Diplopterys cabrerana is a very long vine with opposite oval leaves. The inflorescences each bear four tiny flowers.
However, the plant rarely develops flowers, and almost never does so in cultivation. Diplopterys cabrerana is easily confused with Banisteriopsis caapi, but the leaves of D. cabrerana are much wider and larger (Ratsch 1998, 221).
Common Names: Biaxii, Chagrupanga (Inga, ‘chagru leaf’), Ka-hee-ko (Karapana), Kahi (Tukano, ‘that which causes vomiting’), Mene Kahi Ma, Nyoko-buko Guda Hubea Ma (Barasana), Oco-yage (‘water yage’), Yaco-ayahuasco (Quechua/Peru), Yahe Vine
Diplopterys cabrerana is found only in the Amazon basin. It does grow in the wild but is usually cultivated in gardens in South America from cuttings. Young shoots or branch tips are allowed to sit in water until roots develop.
The cuttings may also be placed directly in moist jungle soil. The wild form prefers to grow near river banks. It is possible to buy Diplopterys cabrerana plant material online from certain websites (Ratsch 1998, 220-221).
The Barasana of the Eastern Amazon uses D. cabrerana to prepare a psychoactive beverage that they use in a manner similar to Ayahuasca.
The vine is also used as a source of N, N-DMT in Ayahuasca brews, similar to Psychotria viridis leaves (Bristol 1965).
Many indigenous peoples of the Colombian Amazon, including the Desana, Barasana, and others, use the leaves of D. cabrerana to prepare Ayahuasca brews.

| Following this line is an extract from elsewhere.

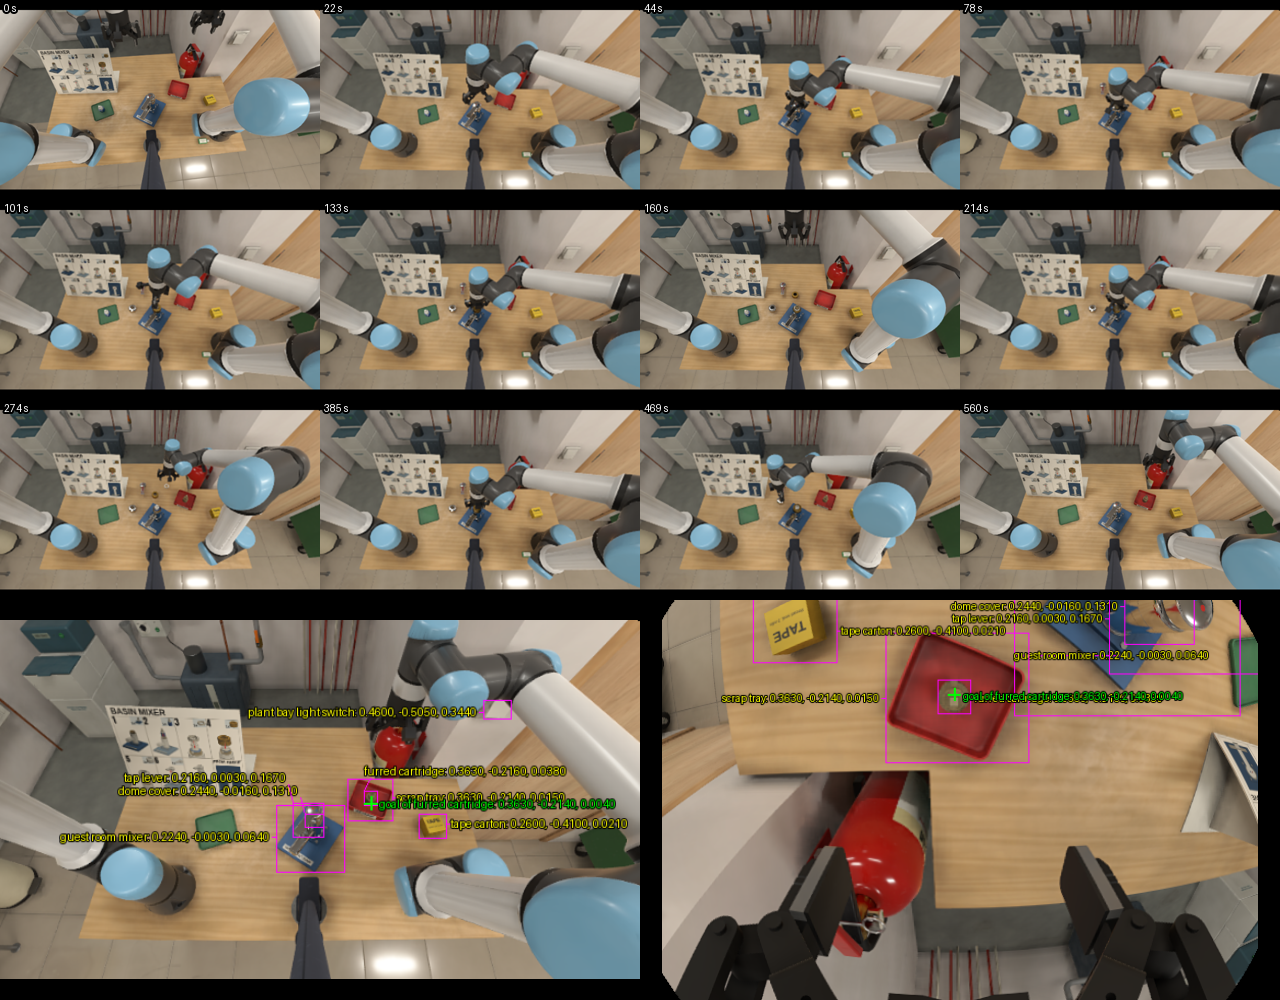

In the Sibundoy, Banisteriopsis caapi vine and D. cabrerana leaves are boiled down to prepare an inebriating drink known as biaxii (Bristol 1965).
To prepare an ayahuasca brew, D. cabrerana is boiled for 4-12 hours. Acidifiers such as vinegar or citrus juice may be added to facilitate the extraction of alkaloids.
B. caapi or another MAOI containing plant is either boiled in the same pot or boiled in a different pot and combined with the D. cabrerana preparation at a later time (Bristol 1965).
The leaves of D. cabrerana contain 0.17-1.75% N,N-DMT, as well as 5-MeO-DMT, bufotenine, and several other alkaloids.
The stems also contain a lower quantity of these alkaloids. When combined with an MAOI of some sort, D. cabrerana leaves cause effects ranging from pleasant intoxication to violent nausea.
Visual hallucinations in vivid color are common. The intoxication generally ends with deep sleep and vivid dreams. Some shamans seem to fear D. cabrerana and avoid using it.
This is perhaps because it seems to contain exceptionally high levels of DMT, along with the alkaloids 5-methoxy-DMT and bufotenine, both of which are known to bring about adverse effects in some cases (Erowid 2001).
- Bristol, M.L. “Sibundoy Ethnobotany”. Harvard University Press, 1965.
- “Erowid Diplopterys Vault: DMT Contents and Dosages”, 2001. http://www.erowid.org/.
- Ratsch, Christian., The Encyclopedia of Psychoactive Plants: Ethnopharmacology and its Applications. Rochester: Park Street Press, 1998.